Tras más de cincuenta años pedaleando en la bicicleta estática de la guerra contra las drogas —”el acto de locura humana más grande de la historia”, según el antropólogo Wade Davis—, enfrascados en una violenta e interminable causa perdida, va siendo hora de darnos cuenta de que la prohibición de una sustancia no elimina los problemas asociados a su uso, sino que, por el contrario, al generar un lucrativo mercado ilegal, los agrava y multiplica. Así sucedió en Chicago durante la prohibición del alcohol, hace un siglo, y la única solución fue legalizarlo y reglamentarlo.
El profesor de la Universidad EAFIT Santiago Tobón resume el asunto con claridad: “La prohibición de la marihuana para fines recreacionales es, en la práctica, la negativa de un gobierno a regular un mercado que ya existe”. La prohibición no elimina el mercado, encarece la sustancia, rebaja los estándares sanitarios y deja su control en mafias generadoras de violencia y corrupción.
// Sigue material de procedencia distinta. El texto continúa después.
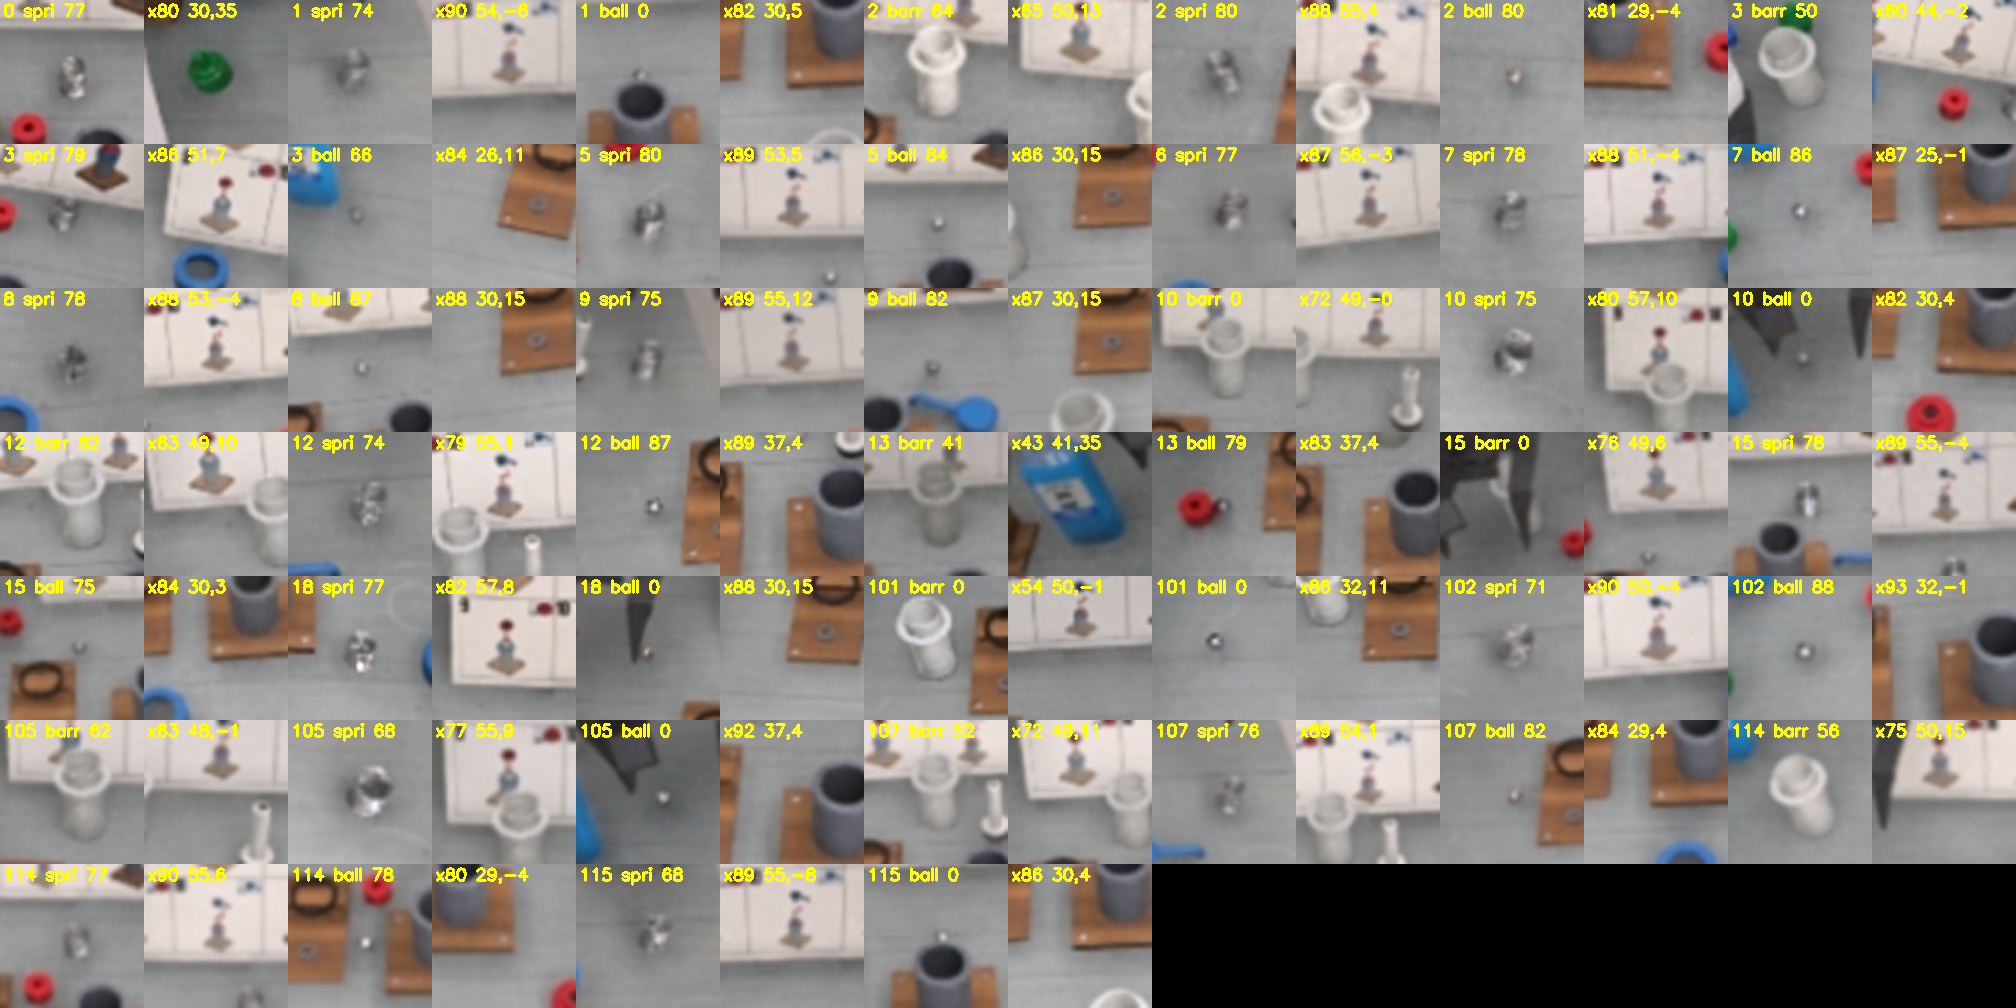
Siendo realistas, con prohibición o sin prohibición, la gente seguirá consumiendo, pero con la regulación, según plantea el Centro de Estudios sobre Seguridad y Drogas de la Universidad de los Andes, “en la medida en que el mercado ilegal se reduzca, se puede prevenir el consumo temprano y el consumo problemático, pues se reducen los entornos inseguros de consumo y se limita el acceso a los menores de edad”.
La lucha por regular el uso adulto del cannabis no pretende hacer una apología de su consumo, ni negar o minimizar sus posibles perjuicios. El problema, como lo tenían claro los antiguos, no está en los fármacos en sí, sino en el uso o abuso que hagamos de ellos —cabe recordar que la etimología de phármakon remite tanto a un remedio como a un veneno—. El representante Losada ha insistido al respecto: “Reconocemos que el consumo de cannabis produce unos daños y unos riesgos para la salud humana, tal como lo hacen otras sustancias peligrosas, como el cigarrillo y el alcohol, cuyos mercados se encuentran regulados. Regular el cannabis es imponerle normas sin promover su consumo”.
No lo afirman solo los académicos o los políticos críticos de la prohibición: el mismísimo Consejo Superior de Política Criminal del Ministerio de Justicia, en el concepto favorable que emitió acerca del proyecto, señala “el efecto contraproducente de la penalización y modelo prohibicionista del uso del cannabis”, y aboga por “un nuevo paradigma en materia de política criminal”, “una visión integral” que le permita al Estado “avanzar en una nueva visión del fenómeno de las drogas y su consumo”.
El representante Losada y la senadora Pizarro no están solos en esta gesta. Además de la estigmatizada y resistente comunidad cannábica, están de su lado la academia, el movimiento social progresista, las altas Cortes, el gobierno, la población campesina e indígena cultivadora, los expectantes empresarios y un 38 % de la ciudadanía dispuesta a cambiar el paradigma de la represión y el control social por uno de tolerancia y consumo responsable.
Hay por delante una ardua pedagogía para persuadir al 58 % de los colombianos que aún manifiestan estar en contra de la regulación, de modo que entiendan que, si lo que realmente se quiere es cuidar a los jóvenes, reducir la violencia, aumentar el fisco y proteger las libertades individuales y la salud pública, este es el camino indicado. Tal como le señaló @CaritoTay al representante Losada: “Ya tuvo la experiencia, ahora le toca convencer a quienes entienden mal el proyecto, no a quienes lo apoyan”.